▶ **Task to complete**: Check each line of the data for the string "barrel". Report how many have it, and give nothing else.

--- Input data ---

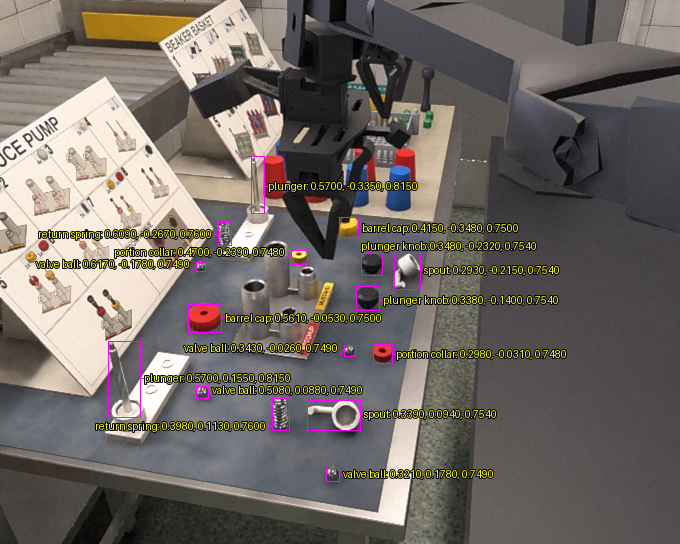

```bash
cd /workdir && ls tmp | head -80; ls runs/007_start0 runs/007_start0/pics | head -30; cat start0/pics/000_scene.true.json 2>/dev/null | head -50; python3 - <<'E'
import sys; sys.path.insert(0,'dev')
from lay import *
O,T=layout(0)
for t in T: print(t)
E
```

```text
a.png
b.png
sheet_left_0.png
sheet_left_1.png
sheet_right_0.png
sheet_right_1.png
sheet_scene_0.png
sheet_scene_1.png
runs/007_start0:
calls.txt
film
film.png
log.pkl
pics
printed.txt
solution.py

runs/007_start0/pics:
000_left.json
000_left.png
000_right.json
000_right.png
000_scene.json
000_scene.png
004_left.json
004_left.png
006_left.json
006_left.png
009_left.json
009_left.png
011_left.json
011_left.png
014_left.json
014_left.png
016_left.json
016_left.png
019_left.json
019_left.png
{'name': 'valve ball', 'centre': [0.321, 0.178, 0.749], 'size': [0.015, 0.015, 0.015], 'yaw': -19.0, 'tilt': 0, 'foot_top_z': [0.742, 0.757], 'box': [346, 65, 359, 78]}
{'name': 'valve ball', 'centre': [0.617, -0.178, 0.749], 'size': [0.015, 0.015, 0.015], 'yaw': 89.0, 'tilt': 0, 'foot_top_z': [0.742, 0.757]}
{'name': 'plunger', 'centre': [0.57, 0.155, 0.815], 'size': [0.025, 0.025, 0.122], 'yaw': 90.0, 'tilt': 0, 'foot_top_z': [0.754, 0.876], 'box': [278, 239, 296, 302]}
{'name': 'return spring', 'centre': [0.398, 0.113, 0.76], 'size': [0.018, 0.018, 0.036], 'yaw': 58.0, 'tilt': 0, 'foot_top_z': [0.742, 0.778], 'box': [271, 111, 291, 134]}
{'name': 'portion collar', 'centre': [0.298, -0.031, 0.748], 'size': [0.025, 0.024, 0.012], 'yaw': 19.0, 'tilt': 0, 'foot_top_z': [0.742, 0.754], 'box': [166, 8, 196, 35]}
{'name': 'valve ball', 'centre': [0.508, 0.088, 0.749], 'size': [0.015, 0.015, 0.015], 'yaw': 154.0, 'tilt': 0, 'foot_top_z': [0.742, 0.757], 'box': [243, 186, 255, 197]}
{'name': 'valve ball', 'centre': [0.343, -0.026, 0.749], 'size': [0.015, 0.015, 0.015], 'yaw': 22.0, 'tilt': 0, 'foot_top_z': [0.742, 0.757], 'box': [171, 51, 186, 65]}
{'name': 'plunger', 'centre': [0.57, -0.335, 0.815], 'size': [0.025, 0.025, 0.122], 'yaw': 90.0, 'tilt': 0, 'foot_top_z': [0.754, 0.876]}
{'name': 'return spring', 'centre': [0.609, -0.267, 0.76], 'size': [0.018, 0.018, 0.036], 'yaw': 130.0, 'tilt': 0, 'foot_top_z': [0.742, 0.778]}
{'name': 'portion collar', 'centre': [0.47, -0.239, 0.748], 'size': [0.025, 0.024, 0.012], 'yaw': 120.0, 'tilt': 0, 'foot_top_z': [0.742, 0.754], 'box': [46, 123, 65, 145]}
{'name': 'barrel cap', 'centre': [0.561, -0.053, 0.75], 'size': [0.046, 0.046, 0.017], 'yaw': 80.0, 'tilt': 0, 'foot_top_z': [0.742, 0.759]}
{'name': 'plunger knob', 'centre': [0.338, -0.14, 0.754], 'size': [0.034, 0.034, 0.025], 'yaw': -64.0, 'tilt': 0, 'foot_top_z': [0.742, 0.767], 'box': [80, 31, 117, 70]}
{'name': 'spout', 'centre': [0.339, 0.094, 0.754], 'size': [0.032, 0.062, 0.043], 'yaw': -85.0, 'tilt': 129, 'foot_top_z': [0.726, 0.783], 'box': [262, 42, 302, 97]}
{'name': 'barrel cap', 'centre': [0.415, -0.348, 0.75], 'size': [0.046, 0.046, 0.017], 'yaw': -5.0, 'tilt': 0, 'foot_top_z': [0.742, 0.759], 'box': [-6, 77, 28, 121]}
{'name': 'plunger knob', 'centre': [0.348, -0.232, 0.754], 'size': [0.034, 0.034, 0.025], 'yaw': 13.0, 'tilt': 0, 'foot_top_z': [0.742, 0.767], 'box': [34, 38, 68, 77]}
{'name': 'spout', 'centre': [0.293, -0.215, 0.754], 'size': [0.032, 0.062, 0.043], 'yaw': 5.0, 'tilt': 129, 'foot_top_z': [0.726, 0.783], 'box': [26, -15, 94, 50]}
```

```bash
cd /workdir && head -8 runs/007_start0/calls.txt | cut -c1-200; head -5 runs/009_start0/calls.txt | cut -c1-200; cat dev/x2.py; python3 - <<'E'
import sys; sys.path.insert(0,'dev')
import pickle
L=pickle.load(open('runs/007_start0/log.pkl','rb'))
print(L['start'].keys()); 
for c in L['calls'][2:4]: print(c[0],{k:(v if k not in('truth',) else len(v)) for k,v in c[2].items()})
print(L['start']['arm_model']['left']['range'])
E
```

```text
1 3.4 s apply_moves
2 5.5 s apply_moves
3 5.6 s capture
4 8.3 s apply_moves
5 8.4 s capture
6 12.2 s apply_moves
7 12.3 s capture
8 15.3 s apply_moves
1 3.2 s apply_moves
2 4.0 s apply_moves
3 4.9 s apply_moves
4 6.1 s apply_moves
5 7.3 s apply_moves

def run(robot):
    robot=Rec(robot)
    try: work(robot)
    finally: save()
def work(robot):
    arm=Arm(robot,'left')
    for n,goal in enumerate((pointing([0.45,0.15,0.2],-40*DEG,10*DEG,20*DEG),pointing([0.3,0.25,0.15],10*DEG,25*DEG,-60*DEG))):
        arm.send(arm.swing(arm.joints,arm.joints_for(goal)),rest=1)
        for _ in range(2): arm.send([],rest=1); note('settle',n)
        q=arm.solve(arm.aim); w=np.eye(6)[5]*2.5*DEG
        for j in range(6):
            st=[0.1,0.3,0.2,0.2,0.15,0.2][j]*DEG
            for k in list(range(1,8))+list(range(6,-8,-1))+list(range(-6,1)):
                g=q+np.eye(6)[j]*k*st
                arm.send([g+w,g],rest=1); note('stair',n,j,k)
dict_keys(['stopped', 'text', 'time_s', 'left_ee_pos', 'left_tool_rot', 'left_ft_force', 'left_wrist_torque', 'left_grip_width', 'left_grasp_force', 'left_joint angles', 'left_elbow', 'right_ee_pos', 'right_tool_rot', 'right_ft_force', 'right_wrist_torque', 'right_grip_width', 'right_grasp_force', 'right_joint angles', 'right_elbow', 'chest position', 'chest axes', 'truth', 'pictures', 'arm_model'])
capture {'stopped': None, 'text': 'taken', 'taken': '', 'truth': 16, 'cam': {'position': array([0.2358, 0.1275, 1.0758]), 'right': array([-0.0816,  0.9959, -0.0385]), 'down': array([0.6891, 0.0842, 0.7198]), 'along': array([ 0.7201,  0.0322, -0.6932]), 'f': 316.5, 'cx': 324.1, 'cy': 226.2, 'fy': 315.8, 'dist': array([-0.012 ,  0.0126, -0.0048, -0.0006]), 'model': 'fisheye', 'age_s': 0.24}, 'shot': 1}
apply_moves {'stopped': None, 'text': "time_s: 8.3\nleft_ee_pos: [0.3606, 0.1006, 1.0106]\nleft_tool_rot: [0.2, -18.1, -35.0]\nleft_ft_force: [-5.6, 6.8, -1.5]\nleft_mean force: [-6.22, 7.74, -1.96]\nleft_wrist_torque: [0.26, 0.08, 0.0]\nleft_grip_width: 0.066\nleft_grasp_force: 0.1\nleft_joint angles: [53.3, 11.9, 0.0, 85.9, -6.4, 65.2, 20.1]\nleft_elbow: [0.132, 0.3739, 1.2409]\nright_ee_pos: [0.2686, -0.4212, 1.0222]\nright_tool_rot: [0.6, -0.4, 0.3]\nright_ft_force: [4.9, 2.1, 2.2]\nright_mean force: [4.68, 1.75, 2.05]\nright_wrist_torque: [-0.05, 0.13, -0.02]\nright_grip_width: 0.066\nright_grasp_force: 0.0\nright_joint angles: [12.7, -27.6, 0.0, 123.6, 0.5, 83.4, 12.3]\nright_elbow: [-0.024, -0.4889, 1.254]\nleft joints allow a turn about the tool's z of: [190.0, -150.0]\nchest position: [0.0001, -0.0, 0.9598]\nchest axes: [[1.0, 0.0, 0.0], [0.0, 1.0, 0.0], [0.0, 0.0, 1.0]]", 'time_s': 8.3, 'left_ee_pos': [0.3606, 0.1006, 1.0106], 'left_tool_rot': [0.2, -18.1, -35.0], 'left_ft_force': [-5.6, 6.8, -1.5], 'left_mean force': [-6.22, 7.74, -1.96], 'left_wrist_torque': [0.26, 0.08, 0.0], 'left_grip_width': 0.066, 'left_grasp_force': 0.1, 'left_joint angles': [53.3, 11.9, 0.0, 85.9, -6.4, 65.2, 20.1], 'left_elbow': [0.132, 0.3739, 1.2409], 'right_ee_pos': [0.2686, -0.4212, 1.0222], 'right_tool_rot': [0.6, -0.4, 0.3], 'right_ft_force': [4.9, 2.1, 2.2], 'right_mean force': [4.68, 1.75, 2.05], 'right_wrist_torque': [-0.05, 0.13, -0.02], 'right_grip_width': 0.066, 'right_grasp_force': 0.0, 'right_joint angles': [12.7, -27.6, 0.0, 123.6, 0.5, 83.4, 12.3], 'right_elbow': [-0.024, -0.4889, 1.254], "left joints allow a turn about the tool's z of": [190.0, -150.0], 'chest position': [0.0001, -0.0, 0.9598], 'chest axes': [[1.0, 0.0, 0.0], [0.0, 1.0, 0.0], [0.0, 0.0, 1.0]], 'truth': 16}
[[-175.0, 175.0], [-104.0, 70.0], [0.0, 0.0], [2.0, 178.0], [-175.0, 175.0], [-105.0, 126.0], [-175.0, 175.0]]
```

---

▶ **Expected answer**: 2